Шофер слушал, молчал и вдруг поймал себя на мысли, что здесь становишься сентиментальнее, добрее, что ли...
– Ну, Ефремыч, подвинься маненько да поперек ляг, а то ступай-ка вниз на загнетку, а я тут бока-то погрею. Озяб шибко, зима ой-ей-ей нынче холодна...
Если забирались на печку дети покувыркаться на теплых камнях да валенками друг в друга покидаться, то они обычно с хохотом и детским суеверием приговаривали:
– Домовой-домовой, ну-ка, с печки долой!
Хозяйка, подымаясь сюда же, всегда не забывала перекреститься и сказать:
– Крещеный на печь, некрещеный под печь...
Самый младший в семье, Николка, любил с домовым в войну играть. Заберется на печь, из валенок баррикады настроит, сковородником будто из винтовки палит, лучиной, как саблей, машет.
– Ур-ра! – кричит. – Ханде хох, супостаты!
(Тут уж, Ефрем, не зевай, знай только успевай поворачиваться, а то зафугует валенком прямо по голове озорник Николка или ненароком лучиной глаз выколет.)

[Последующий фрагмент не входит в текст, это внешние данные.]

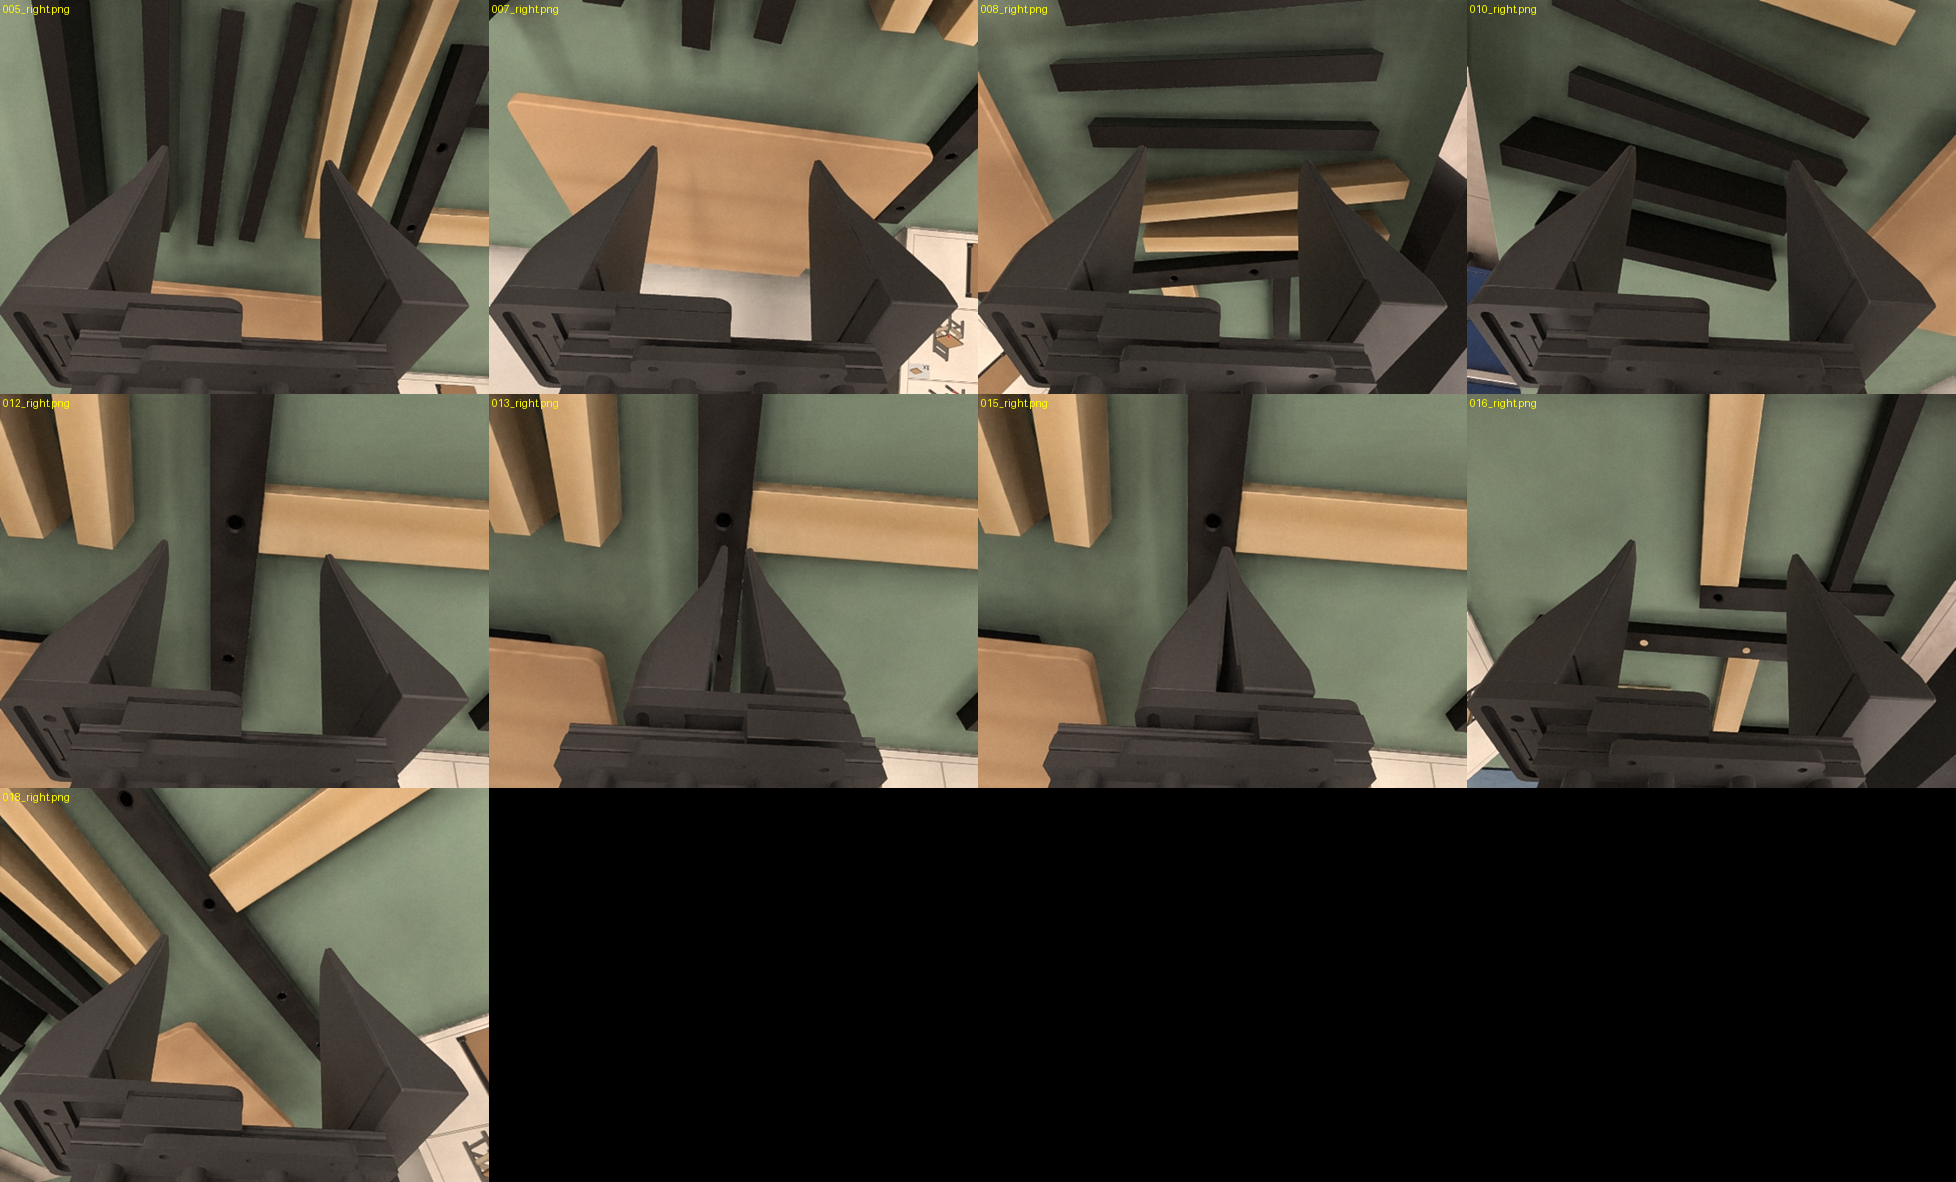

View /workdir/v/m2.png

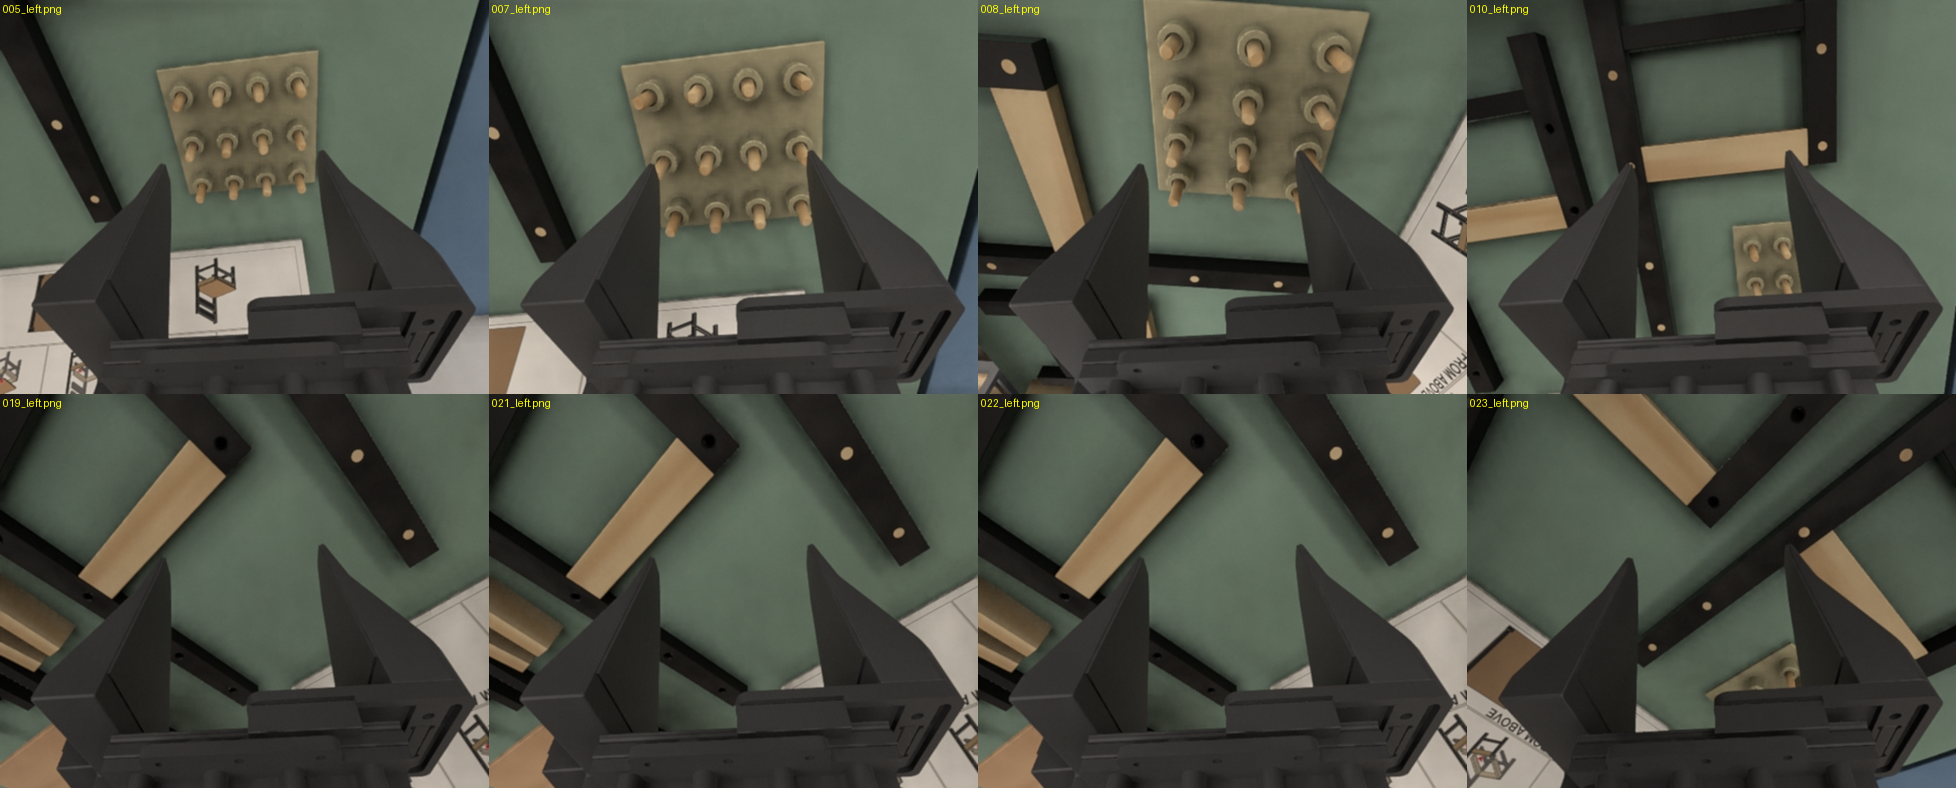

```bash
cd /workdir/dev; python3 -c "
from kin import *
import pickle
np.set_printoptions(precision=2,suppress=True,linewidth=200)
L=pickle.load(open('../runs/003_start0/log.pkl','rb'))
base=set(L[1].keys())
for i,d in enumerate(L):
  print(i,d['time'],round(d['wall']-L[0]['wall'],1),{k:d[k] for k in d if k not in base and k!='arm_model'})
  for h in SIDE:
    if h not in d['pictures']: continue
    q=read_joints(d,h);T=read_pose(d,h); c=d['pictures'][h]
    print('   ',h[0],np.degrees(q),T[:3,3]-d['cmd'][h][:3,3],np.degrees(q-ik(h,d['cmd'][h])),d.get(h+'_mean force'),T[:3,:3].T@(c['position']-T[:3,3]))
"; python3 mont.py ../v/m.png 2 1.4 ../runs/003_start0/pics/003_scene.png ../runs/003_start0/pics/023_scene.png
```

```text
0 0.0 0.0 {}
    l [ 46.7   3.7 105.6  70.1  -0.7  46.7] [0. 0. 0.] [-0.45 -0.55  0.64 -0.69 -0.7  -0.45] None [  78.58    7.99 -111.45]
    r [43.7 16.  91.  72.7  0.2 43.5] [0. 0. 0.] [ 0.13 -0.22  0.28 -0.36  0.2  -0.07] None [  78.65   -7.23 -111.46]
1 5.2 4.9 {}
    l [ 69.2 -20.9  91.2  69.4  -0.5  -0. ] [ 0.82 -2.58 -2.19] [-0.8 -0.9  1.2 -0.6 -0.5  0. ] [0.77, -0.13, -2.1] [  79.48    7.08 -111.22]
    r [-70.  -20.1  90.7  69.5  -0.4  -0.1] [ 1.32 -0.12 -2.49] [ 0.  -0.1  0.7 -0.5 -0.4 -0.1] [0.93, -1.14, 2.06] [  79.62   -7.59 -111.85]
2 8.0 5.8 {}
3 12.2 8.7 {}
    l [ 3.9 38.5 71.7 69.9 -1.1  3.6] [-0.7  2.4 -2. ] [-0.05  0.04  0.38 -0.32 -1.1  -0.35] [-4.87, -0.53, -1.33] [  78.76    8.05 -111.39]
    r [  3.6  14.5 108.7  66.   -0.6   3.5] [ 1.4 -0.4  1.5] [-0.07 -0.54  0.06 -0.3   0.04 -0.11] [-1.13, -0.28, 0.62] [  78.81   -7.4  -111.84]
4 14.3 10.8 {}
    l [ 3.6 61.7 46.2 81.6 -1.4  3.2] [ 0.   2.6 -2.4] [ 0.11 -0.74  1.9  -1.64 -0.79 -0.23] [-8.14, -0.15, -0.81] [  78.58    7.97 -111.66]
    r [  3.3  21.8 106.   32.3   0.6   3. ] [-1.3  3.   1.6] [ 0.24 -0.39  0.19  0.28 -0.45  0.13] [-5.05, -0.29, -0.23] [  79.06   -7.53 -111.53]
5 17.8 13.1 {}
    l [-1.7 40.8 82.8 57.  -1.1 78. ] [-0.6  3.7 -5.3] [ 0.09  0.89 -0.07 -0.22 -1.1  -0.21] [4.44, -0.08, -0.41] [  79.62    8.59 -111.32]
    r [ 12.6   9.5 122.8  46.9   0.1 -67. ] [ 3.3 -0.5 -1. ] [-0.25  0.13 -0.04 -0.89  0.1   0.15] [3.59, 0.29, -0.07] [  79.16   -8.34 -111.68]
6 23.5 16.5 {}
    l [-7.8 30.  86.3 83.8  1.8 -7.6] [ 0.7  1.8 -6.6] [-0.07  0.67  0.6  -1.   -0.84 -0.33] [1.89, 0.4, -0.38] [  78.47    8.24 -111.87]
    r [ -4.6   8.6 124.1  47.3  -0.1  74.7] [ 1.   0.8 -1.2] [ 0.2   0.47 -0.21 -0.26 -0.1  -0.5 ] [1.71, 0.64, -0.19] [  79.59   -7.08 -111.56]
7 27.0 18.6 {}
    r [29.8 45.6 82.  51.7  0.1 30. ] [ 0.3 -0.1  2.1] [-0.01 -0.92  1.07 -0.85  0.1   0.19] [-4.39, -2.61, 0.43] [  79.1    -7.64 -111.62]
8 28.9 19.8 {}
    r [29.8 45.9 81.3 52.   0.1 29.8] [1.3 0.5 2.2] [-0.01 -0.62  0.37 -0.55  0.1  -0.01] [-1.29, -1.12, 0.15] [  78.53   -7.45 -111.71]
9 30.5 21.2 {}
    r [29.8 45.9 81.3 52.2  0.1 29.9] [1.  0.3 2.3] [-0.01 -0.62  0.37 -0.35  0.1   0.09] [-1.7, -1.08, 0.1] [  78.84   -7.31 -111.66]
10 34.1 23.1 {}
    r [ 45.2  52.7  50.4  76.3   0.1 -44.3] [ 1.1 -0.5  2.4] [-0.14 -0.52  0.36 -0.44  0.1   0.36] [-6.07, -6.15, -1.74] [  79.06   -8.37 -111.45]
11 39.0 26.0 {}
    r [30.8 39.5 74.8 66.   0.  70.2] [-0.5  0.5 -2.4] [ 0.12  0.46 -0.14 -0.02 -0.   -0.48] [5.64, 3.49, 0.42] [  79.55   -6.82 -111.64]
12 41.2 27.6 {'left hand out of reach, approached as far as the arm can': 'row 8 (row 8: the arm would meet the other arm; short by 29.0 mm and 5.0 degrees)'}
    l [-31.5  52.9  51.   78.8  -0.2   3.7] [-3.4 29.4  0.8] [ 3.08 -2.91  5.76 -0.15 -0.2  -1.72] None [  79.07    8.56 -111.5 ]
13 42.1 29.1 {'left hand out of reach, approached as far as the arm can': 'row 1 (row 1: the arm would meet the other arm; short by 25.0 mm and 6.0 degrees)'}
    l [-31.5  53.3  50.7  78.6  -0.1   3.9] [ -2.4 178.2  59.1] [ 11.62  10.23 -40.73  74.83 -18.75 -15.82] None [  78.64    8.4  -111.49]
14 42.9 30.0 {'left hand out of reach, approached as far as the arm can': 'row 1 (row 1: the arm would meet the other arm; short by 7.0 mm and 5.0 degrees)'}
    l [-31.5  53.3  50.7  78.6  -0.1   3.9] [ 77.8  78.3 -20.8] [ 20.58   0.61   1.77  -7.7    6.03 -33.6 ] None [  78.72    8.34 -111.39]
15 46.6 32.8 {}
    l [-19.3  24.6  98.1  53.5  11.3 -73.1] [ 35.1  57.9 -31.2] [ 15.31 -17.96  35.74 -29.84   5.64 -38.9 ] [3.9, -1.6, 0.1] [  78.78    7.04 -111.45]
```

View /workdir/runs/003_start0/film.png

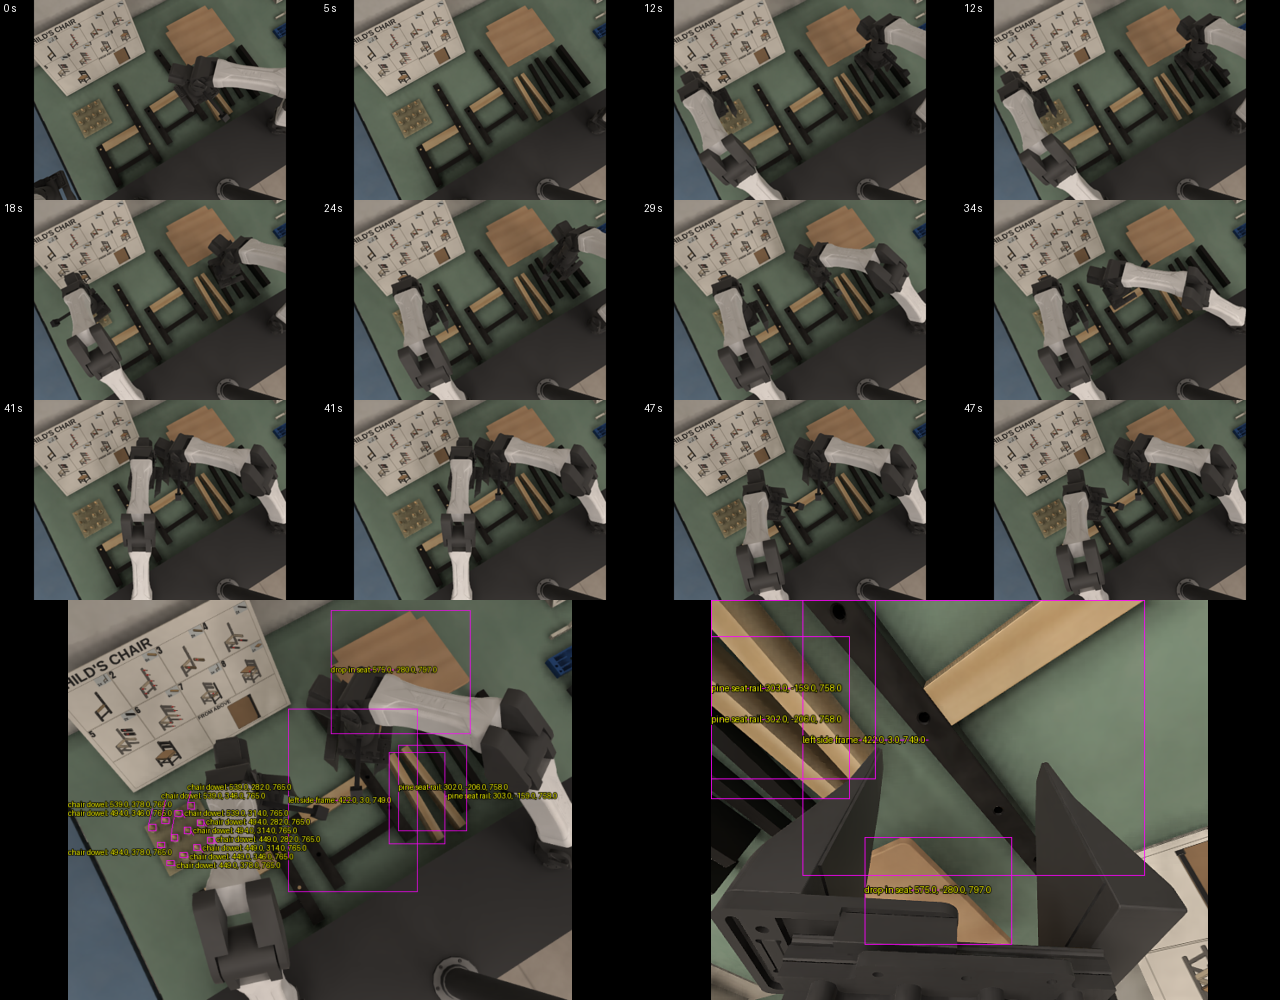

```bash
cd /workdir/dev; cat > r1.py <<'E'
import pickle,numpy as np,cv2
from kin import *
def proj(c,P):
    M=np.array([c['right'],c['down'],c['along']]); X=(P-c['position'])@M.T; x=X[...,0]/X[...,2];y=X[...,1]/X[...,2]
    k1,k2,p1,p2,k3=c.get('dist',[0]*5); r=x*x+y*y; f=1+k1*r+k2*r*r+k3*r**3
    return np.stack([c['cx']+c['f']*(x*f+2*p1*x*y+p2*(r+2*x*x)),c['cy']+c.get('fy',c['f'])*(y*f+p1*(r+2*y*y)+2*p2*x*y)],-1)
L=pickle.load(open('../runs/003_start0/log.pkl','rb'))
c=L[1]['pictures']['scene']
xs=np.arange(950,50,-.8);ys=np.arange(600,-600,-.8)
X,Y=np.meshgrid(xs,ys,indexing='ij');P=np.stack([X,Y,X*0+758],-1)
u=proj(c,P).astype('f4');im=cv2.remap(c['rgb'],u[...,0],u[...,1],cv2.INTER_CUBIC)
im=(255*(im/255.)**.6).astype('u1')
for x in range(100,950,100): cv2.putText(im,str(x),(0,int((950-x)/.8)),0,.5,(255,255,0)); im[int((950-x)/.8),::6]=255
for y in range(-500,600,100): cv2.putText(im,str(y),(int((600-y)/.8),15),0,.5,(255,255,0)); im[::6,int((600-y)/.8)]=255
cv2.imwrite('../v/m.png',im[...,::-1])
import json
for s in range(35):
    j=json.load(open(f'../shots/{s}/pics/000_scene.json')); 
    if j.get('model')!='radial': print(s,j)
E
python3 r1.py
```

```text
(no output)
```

Не обижался Ефрем ни на кого. Когда надо, хозяину печь уступал, от хозяйки под печь прятался, а от детишек и тумаки, бывало, порой сносил: что с них взять! Если только башмак какой спрятать куда-нибудь под лавку, чтоб не очень озорничали. Они, бывало, смешно искать возьмутся, поверху глазами рыскают, а вниз поглядеть ума у них нету. Ищут, с ног собьются, заговаривать начнут:
– Ефрем, Ефрем! Тьфу-тьфу, поиграй да отдай!..
Теперь давно уже в этом доме не слыхать было детского смеха. Минуло столько лет, что самый младший Николка стал солидным и лысоватым ученым-физиком Николаем Миронычем. Отец гордился им и часто хвастался перед соседями:
– Николка мой электричество назубок знает, где в каком проводке какой ток течет. Наука!..
Сам Николай лет пятнадцать, может, назад, когда еще не был ученым, а всего лишь учился в университете, тоже любил, приезжая на каникулы, прихвастнуть перед соседями своей ученостью.
– У нас так говорят, – мог ошарашить, например, соседей, починяя им электропроводку, – не зная закона Ома, не высовывай носа из дома!..
– О-о! Гли-ка, как, – с уважением внимали соседи ученым речам.
Но могли и свой совет дать:
– Тут электрик у нас один шальной был, без бутылки ничего, враг, не делал. Его так и звали Тарзан. Он, бывало, все говорил: «Родную мать называй на „ты“, а электричество на „вы“! Дак шибануло его один раз током так, что почернел аж, бедный. Так потом и ходил всю жизнь, ровно смоляной какой...
То ли вняв этим советам, то ли просто от врожденных качеств, все более взрослея, Николай потихоньку изживал в себе не только дурную привычку хвалиться, но и вообще слишком много разговаривать с людьми, отчего некоторые знакомые его прямо пророчили ему мрачное будущее нелюдимого одиночки.
– Смотри, – предупреждали они, – гордыня твоя тебя же и доконает...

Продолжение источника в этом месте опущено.